There was a much-beloved quote circulated among leftists, often attributed to Sinclair Lewis, that "when fascism comes to America it will be wrapped in the flag and carrying a cross." In light of recent episodes of mob action on American campuses, the quote needs updating: When fascism comes to America it will be wrapped in "diversity" and demanding "safe spaces."
Demand is the key word. It marks the essential authoritarianism at work here. At the University of Missouri, students "demanded" that (now-former) university President Tim Wolfe write a "handwritten" letter of apology acknowledging his "white, male privilege." Among his alleged sins was apparently not doing enough to shield so-called "marginalized students" from feeling upset after a black criminal, Michael Brown, was killed by the police officer he had assaulted. Another sin was driving away when a mob surrounded Wolfe's car at homecoming festivities. Wolfe has since apologized, groveled ("my apology is long overdue") and resigned. Good riddance.
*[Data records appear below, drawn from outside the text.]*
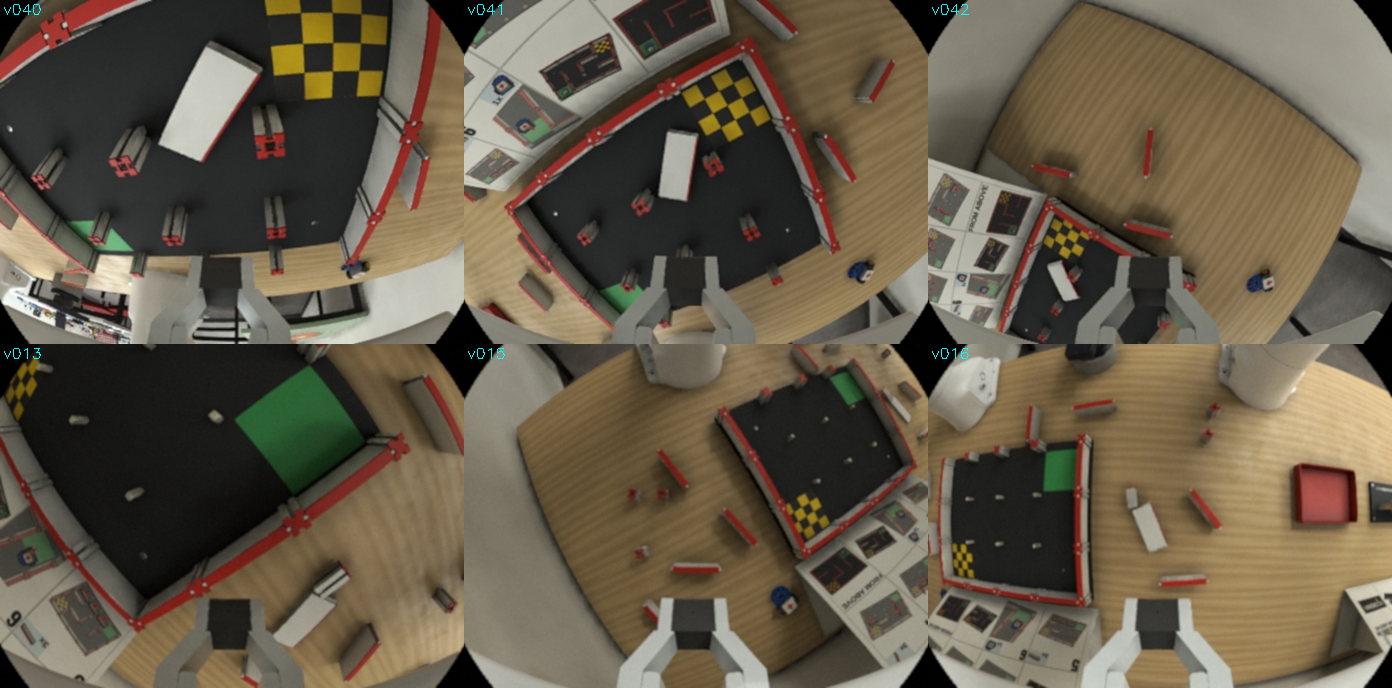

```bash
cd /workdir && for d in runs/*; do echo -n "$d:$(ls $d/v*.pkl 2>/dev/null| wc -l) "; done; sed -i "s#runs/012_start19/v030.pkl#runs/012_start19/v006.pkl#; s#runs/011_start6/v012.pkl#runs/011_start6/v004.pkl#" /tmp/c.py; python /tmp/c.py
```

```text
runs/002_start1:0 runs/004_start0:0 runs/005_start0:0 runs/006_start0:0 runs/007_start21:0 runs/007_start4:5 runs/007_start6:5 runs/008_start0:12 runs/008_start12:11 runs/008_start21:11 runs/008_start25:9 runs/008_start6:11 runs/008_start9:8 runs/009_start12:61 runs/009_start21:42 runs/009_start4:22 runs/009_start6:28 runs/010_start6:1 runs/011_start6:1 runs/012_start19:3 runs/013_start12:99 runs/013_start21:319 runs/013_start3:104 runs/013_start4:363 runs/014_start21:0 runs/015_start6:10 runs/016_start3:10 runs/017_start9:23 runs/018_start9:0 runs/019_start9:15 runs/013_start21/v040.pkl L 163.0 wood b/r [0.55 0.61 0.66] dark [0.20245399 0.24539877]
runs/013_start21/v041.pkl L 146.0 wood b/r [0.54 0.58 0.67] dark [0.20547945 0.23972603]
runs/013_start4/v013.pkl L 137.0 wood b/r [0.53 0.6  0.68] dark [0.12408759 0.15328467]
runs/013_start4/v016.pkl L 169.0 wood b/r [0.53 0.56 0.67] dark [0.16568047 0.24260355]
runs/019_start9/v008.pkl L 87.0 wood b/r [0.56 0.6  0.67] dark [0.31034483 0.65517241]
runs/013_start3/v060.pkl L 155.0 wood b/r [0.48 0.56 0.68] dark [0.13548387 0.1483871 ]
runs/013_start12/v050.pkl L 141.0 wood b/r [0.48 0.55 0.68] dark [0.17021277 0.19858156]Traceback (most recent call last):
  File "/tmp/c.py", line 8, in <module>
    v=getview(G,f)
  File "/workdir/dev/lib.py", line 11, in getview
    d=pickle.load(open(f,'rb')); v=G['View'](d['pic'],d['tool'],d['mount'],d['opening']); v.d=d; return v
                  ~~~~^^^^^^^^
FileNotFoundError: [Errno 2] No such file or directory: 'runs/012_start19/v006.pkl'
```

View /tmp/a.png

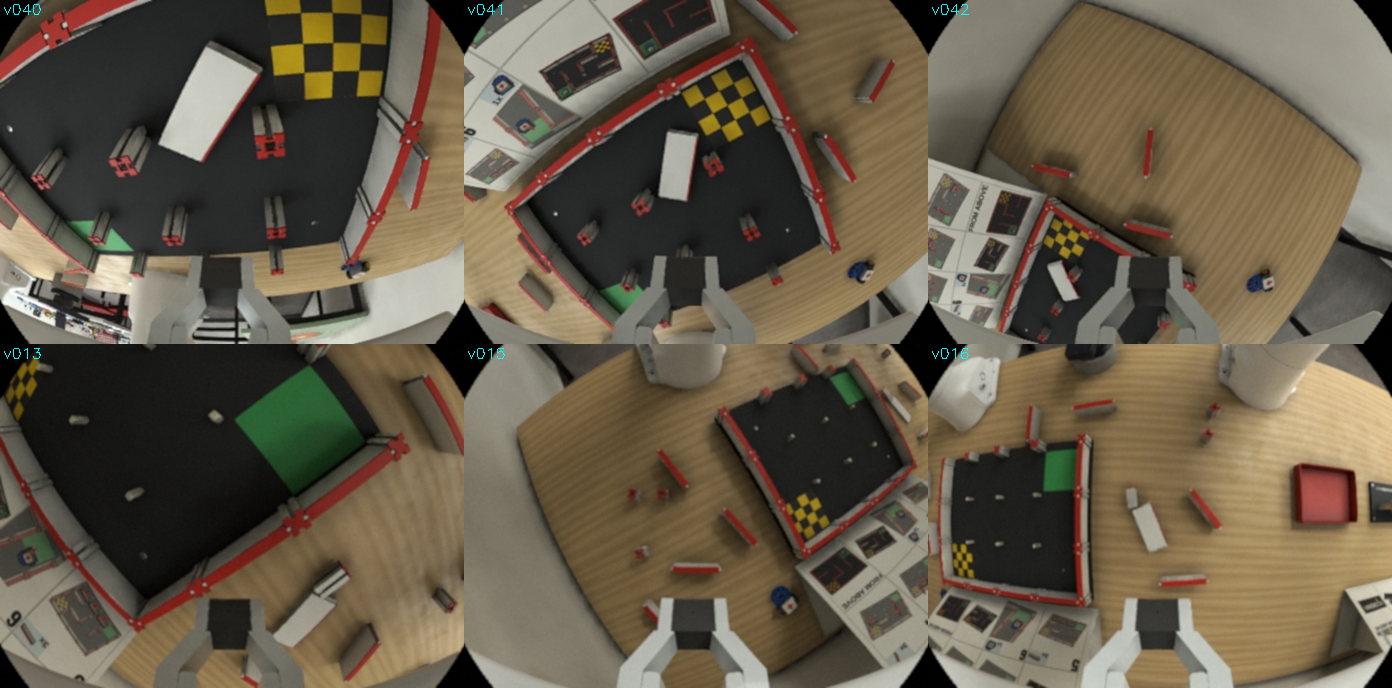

Events at the University of Missouri were a perfect American storm: the confluence of fascistic student and faculty behavior, viral rumors of white racism and the almighty dollar. That's right, the dollar, because as an American university administrator, you can offend every principle enshrined in the Bible and the U.S. Constitution, you can make a mockery of higher education by offering courses on Martha Stewart's whiteness or "Fifty Shades of Gray," but don't mess with the football team. That's where the real power resides. When the black football players threatened to boycott this weekend's game against Brigham Young, the university president had to go.
There has been some tut-tutting, even among liberals, about modern university students' hypersensitivity. But let's not kid ourselves -- though it is couched in the language of safety, what these little snowflakes want is repression. Brenda Smith-Lezama, for example, is vice president of the Missouri Students Association. Asked about efforts on the Missouri campus to "muscle" student journalists away from a public event, she offered a view that would make Castro proud: "I personally am tired of hearing that First Amendment rights protect students when they are creating a hostile and unsafe learning environment for myself and for other students here," she told MSNBC.
An ideological fellow traveler at Yale screamed obscenities at a faculty member. That alone ought to be enough to ensure her dismissal from the college -- or at least some degree of punishment. But no. Background: Erika Christakis, a professor's wife and a lecturer in childhood education, had written an email suggesting that students should be able to use their own judgment about Halloween costumes. On such mighty issues do our finest minds now cogitate. Students confronted the professor on campus. One student screamed that it was the faculty's job to "create a place of comfort and home" for students (comfort, that is, being defined as insulation from challenging ideas). He demurred. "Then why the f--- did you accept the position?" she bellowed. "It is not about creating an intellectual space!"
Congratulations, Yale, and Missouri, and American academia in general, you've succeeded in undermining the ethic of free inquiry, disinterested scholarship, and certainly anything like decent manners.
The target of that vulgar outburst has now executed a full kowtow. He invited students to his home and prostrated himself: "I care so much about the same issues you care about. I've spent my life taking care of these issues of injustice, of poverty, of racism. I'm genuinely sorry ... to have disappointed you. I've disappointed myself."
Yeah, we're all disappointed in you, fella. As for the screamer, she'll suffer no ill effects, and is probably already fielding job offers from MSNBC.
The truth is that universities are and always have been ripe environments for absolutism. Students -- brimming with self-righteousness, unaware of how easily violence can spread, stimulated by the scent of blood in the water -- have provided the shock troops for most totalitarian movements.
During what liberal academics praised as the "idealistic" 1960s, American students (sometimes armed) seized buildings, held a dean hostage, looted research files and committed promiscuous vandalism. Nazi students (egged on by professors) "cleansed" Heidelberg and other universities of Jews and others. Russian universities became incubators for radicals who took their ideas into the streets. During the Cultural Revolution, Mao's faithful pupils subjected their teachers to "re-education" and even occasionally cannibalized them.
Students are natural radicals. The job of academics in a free society that hopes to remain so is to instill respect for freedom of thought and expression. Our problem is that many of the students who were burning professors' research notes in the 1960s are now on the faculty.